Repercussão nas redes sociais
Nas redes sociais, Cátia se apresentava como uma renomada jurista, com passagem por diversas faculdades particulares de Salvador e contava com mais de 180 mil seguidores no Instagram. Com um currículo falso, Cátia lecionou em diversas universidades particulares onde ministrou cursos de pós graduação e até assumiu a função de coordenadora. A contratação dela para coordenação do curso de Direito na UniRuy é alvo de uma denúncia de racismo e preterimento de um candidato negro. O advogado Marinho Soares afirmou em 2016 ter participado de um processo seletivo com a mulher e que não foi selecionado “por ser preto”.

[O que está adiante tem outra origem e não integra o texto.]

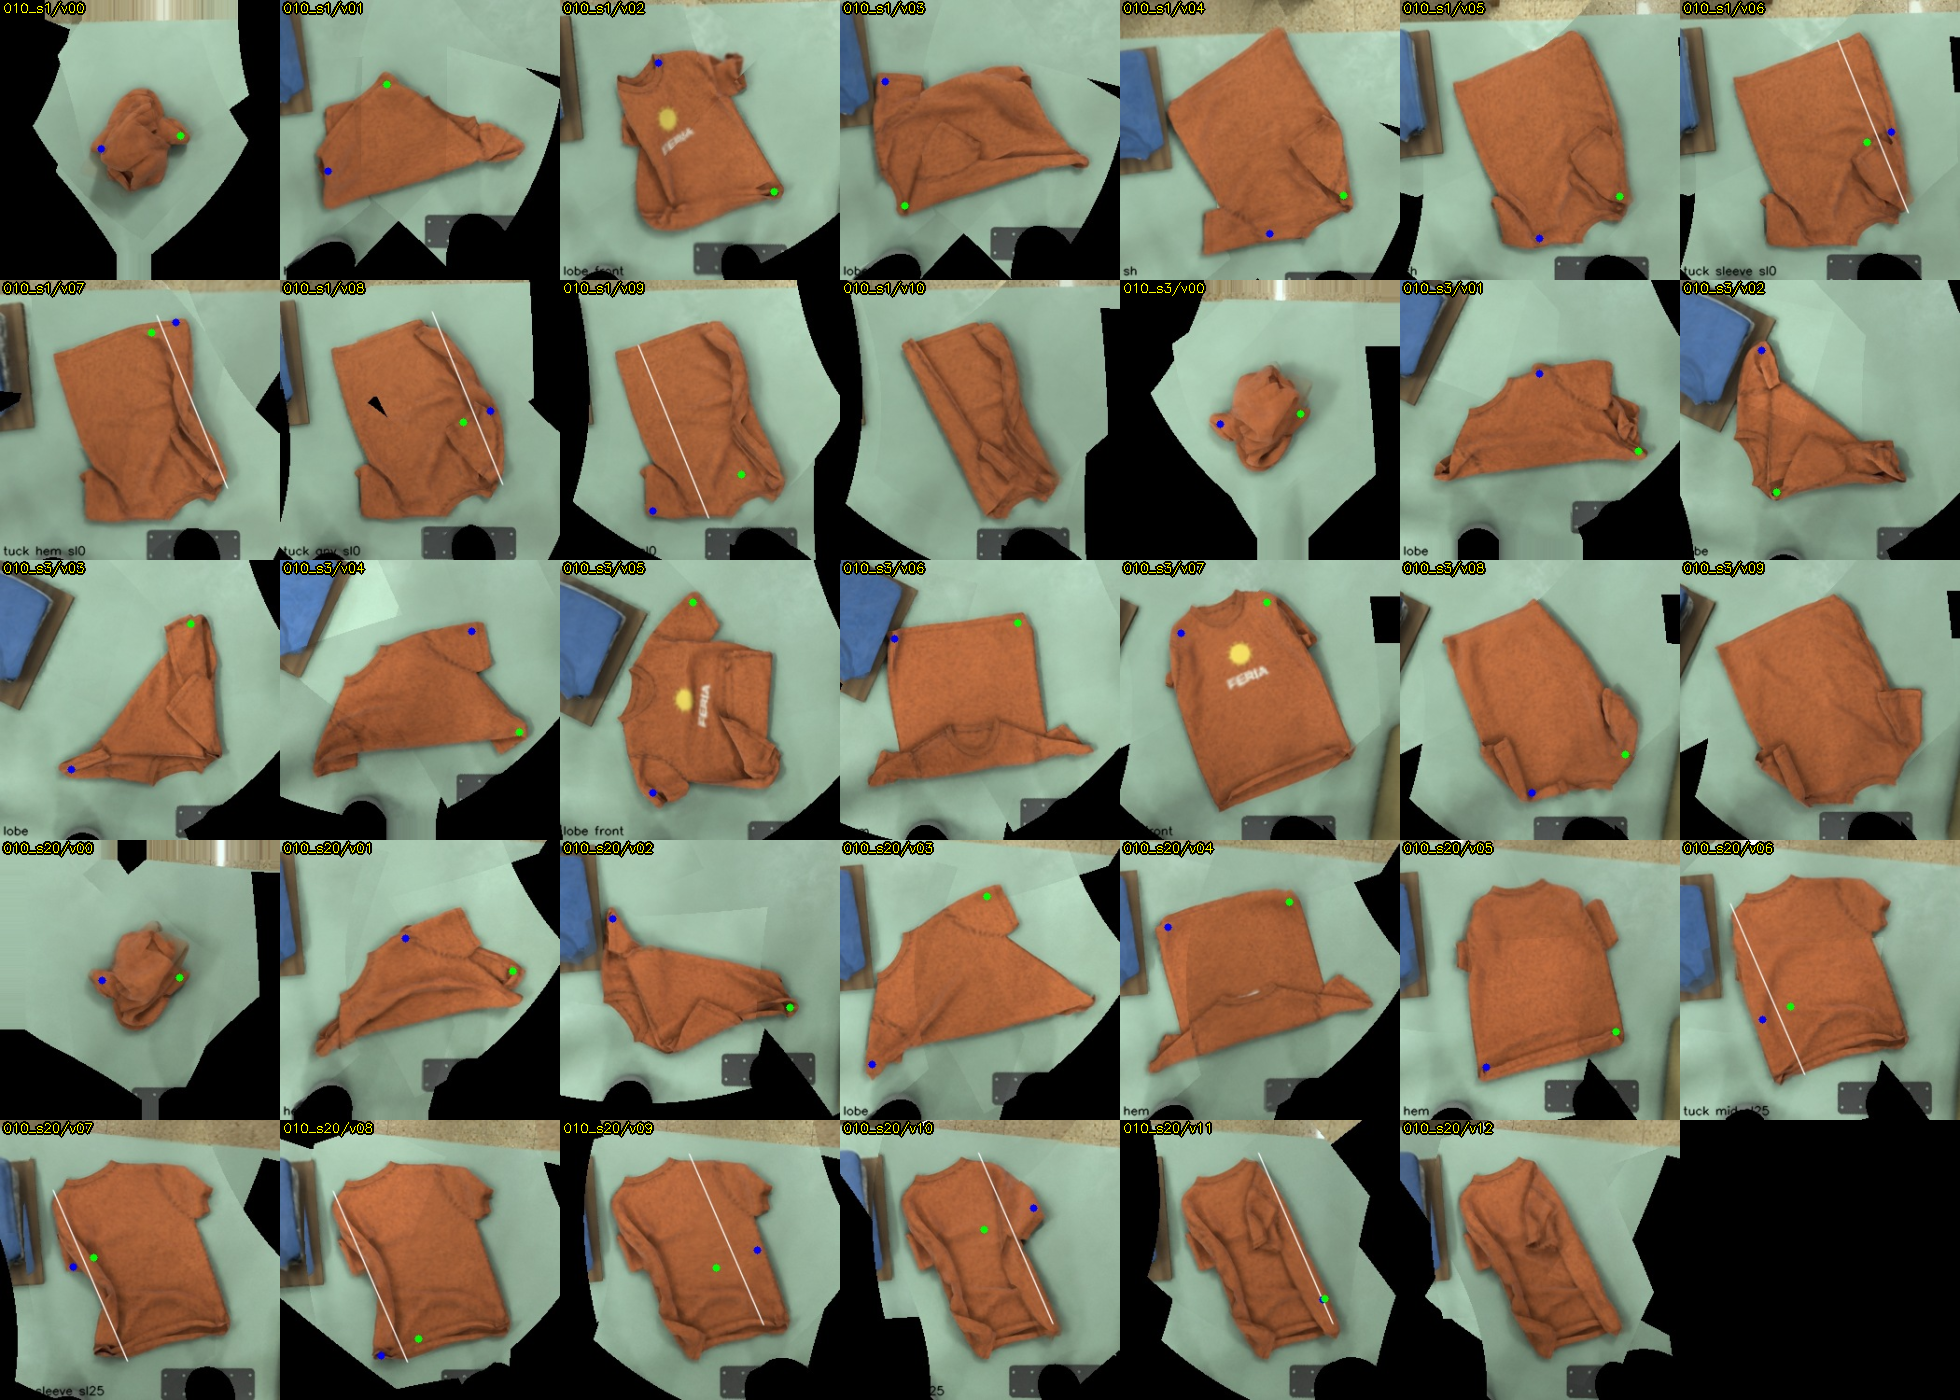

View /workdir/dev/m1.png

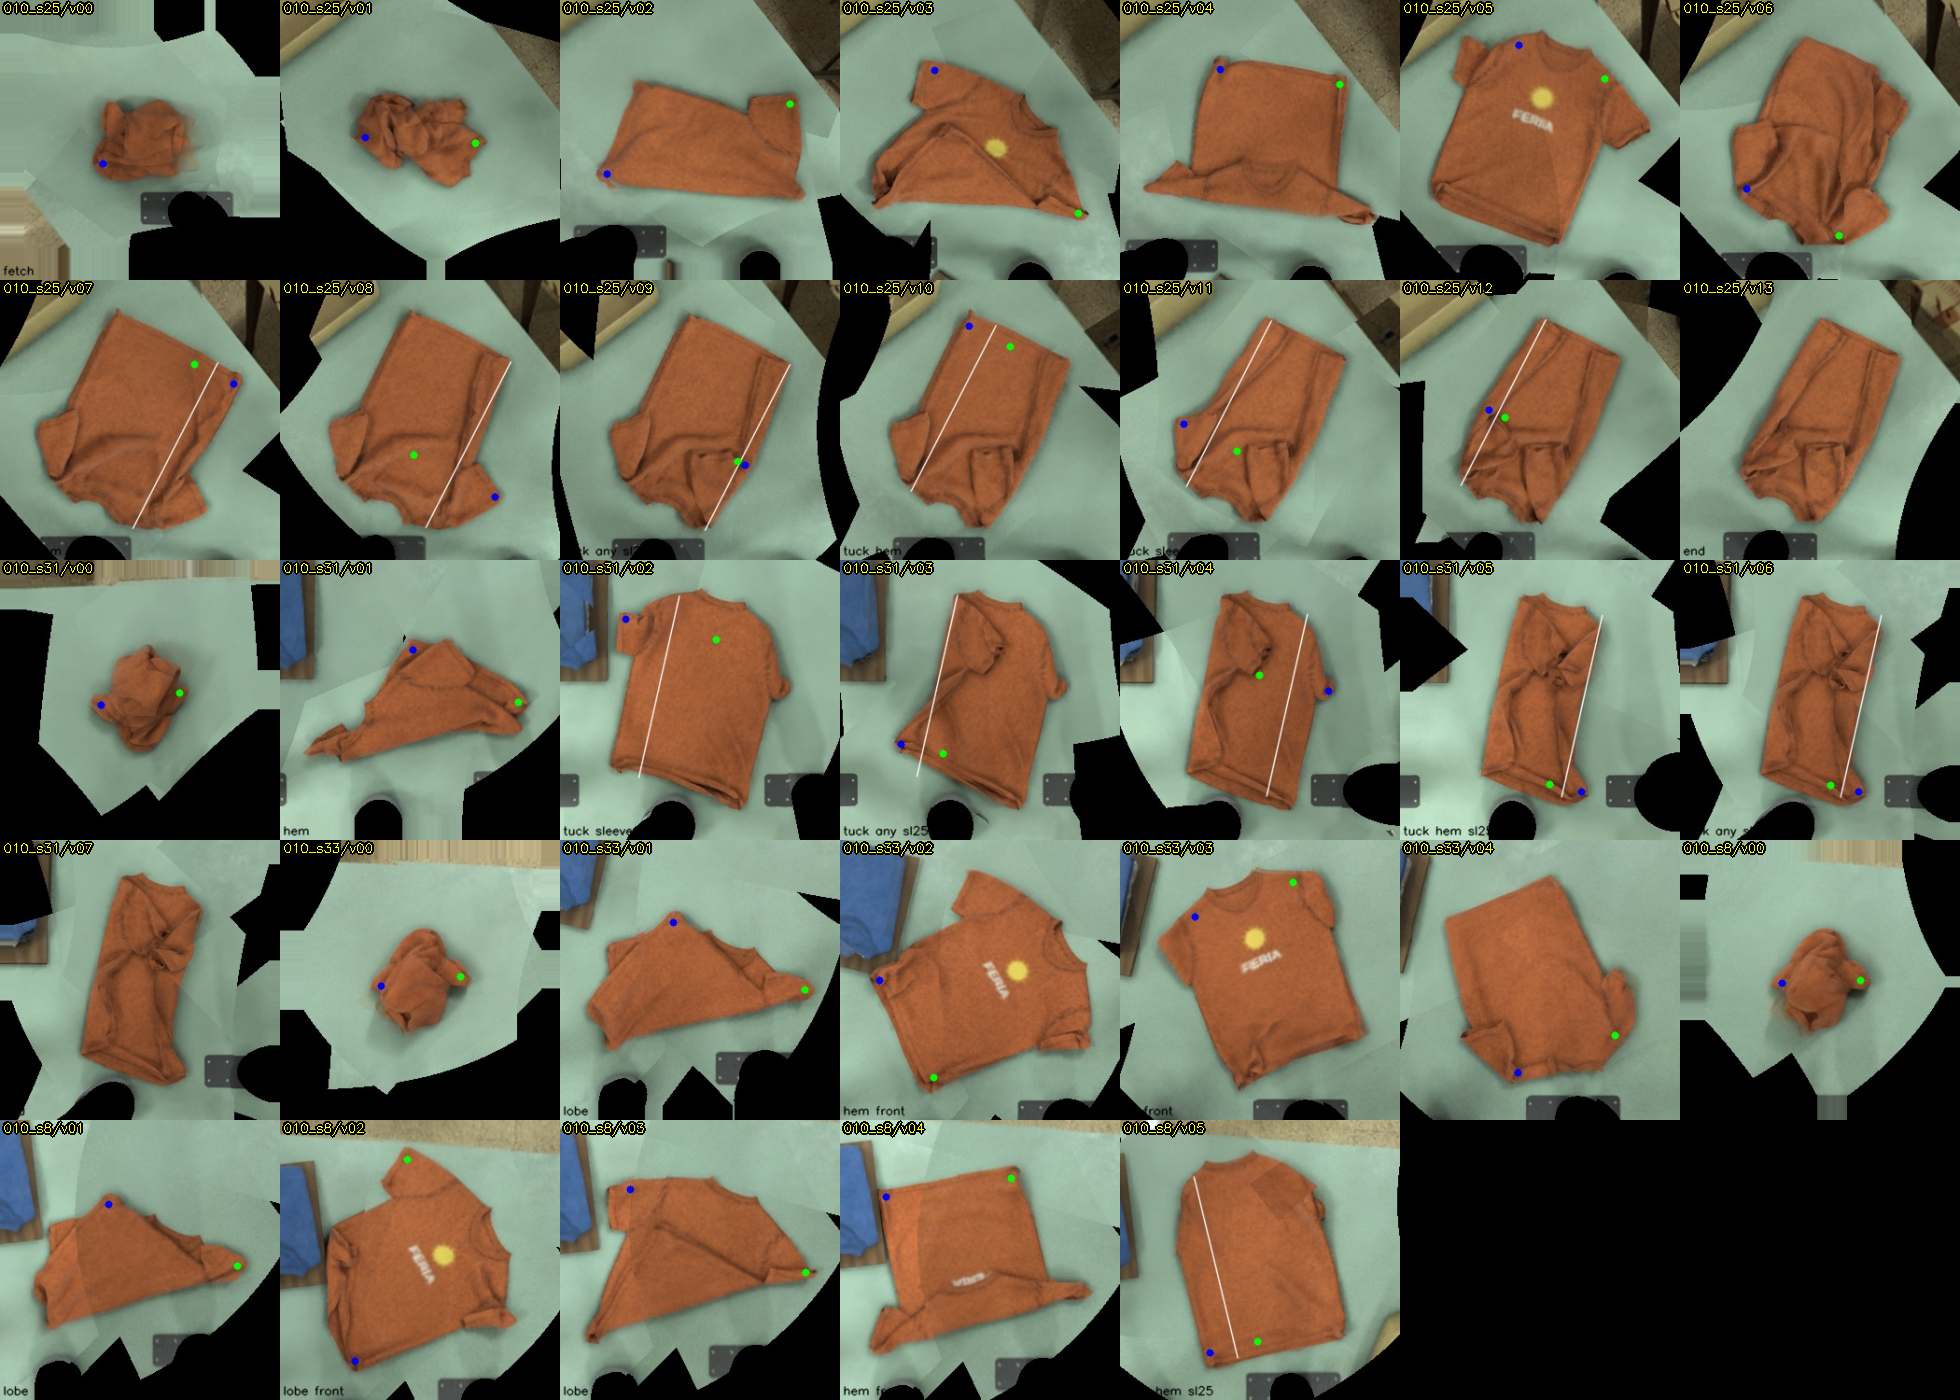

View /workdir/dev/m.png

Cátia também conseguiu espaço no setor público e durante um ano exerceu carago de confiança no Tribunal de Justiça da Bahia, como supervisora, entre fevereiro de 2013 e janeiro de 2014, com remuneração de quase R$ 5 mil.
A trajetória da mulher por espaços públicos e privados, segundo Lia, é explicada por resultados do racismo estrutural na sociedade, onde cada sujeito branco recebe privilégios apenas por fazer parte desse grupo racial.
“Essas vantagens abrem portas e livre circulação. No entanto a vantagem é algo que a pessoa recebe de outros, são benefícios distribuídos, e neste sentido os benefícios são distribuídos entre brancos e sistema de justiça brasileiro é o locus destes pactos narcísicos entre brancos”, destaca.
“Esse pacto Cida Bento conceituou como alianças que se formam entre brancos e se caracterizam primeiro pela escolha de brancos para ocupar os cargos de prestígios e pela interdição de negros em espaço de poder pelo permanente esforço de exclusão moral, afetiva, econômica e política do negro, no universo social”, complementa a professora, autora de livros como “Entre o Encardido, o Branco e o Branquíssimo – Branquitude, Hierarquia e Poder na cidade de São Paulo” e “Famílias Inter-raciais, estudo psicossocial das hierarquias raciais em dinâmicas familiares”.
Currículo falso
A imagem e o currículo de Cátia Raulino começaram a ruir quando ela foi denunciada em junho no Departamento de Polícia Metropolitana (Depom) por exercício ilegal de advocacia e após duas ex-alunas a denunciarem no Ministério Público por plágio após terem seus trabalhos de conclusão de curso usados por Cátia em artigos publicados em livros como se fossem de sua autoria.
Desde então, a investigação descobriu que nem mesmo a graduação em Direito, supostamente feita na Universidade Federal do Maranhão (UFMA) é verdadeira.